Was het missen van die Spelen in Rio een keerpunt voor de Red Panthers?

D’Hooghe: ‘Achteraf bekeken was het misschien goed dat we daar niet aanwezig waren. De kwalificatie voor Londen 2012 kwam uit het niets, we waren daar bij de zwakste ploegen. Nadien teerden we te veel op die flow van Londen, waardoor we geen stappen meer zetten. Dezelfde lacunes bleven. Door het missen van Rio zijn we allemaal gaan beseffen dat we ook individueel dat tikje meer moesten doen om de top te bereiken. We staken de koppen bijeen en stelden iedereen voor de keuze: als je bij de groep blijft, doe je er alles voor. Ook al levert het ons amper centen op. De voorbije jaren hebben we gedaan wat moest.’

Competitief duo

Al vier jaar vormt Aisling D’Hooghe een koppel met Guillaume François, profvoetballer bij Beerschot Wilrijk. Recent kochten ze een huisje in Waterloo, waar we ontvangen worden en Guillaume de perfecte gastheer speelt terwijl zijn vriendin in de spotlights staat -letterlijk en figuurlijk. De man des huizes heeft er weinig problemen mee, hij is Aislings vurigste supporter. ‘Hij komt naar bijna al mijn wedstrijden kijken’, vertelt D’Hooghe. ‘Hij speelt meestal op zaterdag, ik op zondag. Guillaume houdt van de sfeer in het hockey, onderling tussen de spelers, maar ook tussen de supporters. Het profvoetbal is een pak egoïstischer en respectlozer.’

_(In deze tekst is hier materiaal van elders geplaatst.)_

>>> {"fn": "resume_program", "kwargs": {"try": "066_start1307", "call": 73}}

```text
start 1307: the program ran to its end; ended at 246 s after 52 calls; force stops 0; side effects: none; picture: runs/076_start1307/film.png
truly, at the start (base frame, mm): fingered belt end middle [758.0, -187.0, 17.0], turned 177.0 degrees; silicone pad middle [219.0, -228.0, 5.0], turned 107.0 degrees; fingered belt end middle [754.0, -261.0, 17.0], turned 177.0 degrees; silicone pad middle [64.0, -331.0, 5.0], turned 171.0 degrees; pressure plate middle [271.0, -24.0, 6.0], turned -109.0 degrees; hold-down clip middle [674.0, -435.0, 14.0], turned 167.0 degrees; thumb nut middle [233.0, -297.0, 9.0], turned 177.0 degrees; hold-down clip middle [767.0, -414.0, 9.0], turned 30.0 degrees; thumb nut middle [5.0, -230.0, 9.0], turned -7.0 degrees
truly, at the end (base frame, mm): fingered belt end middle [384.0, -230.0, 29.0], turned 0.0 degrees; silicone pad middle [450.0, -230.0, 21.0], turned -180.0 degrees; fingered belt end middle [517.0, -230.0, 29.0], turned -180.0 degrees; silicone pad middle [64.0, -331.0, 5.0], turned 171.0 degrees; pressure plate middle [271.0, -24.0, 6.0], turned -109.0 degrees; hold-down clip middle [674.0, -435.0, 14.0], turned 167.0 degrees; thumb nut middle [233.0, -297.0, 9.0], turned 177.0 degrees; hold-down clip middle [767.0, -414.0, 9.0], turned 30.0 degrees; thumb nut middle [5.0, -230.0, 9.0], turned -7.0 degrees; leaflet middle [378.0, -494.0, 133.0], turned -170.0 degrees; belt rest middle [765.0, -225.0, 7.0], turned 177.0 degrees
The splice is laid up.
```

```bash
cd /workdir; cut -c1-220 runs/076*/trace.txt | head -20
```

Is het verschil in loon vaak een issue aan tafel? D’Hooghe: ‘Met mijn sport en job gecombineerd verdien ik bijna evenveel als hij. Dat is soms frustrerend, maar Guillaume helpt me veel en is altijd positief. Dat we beiden aan topsport doen, beschouw ik als een voordeel. We begrijpen elkaar makkelijker. Het veel van huis zijn, de flexibiliteit in de agenda, het samen toeleven naar een piekmoment. Ik drink geen alcohol, Guillaume amper. Als ik alleen maar slaatjes zou moeten eten en hij heel de tijd hamburgers: dat zou moeilijk worden.’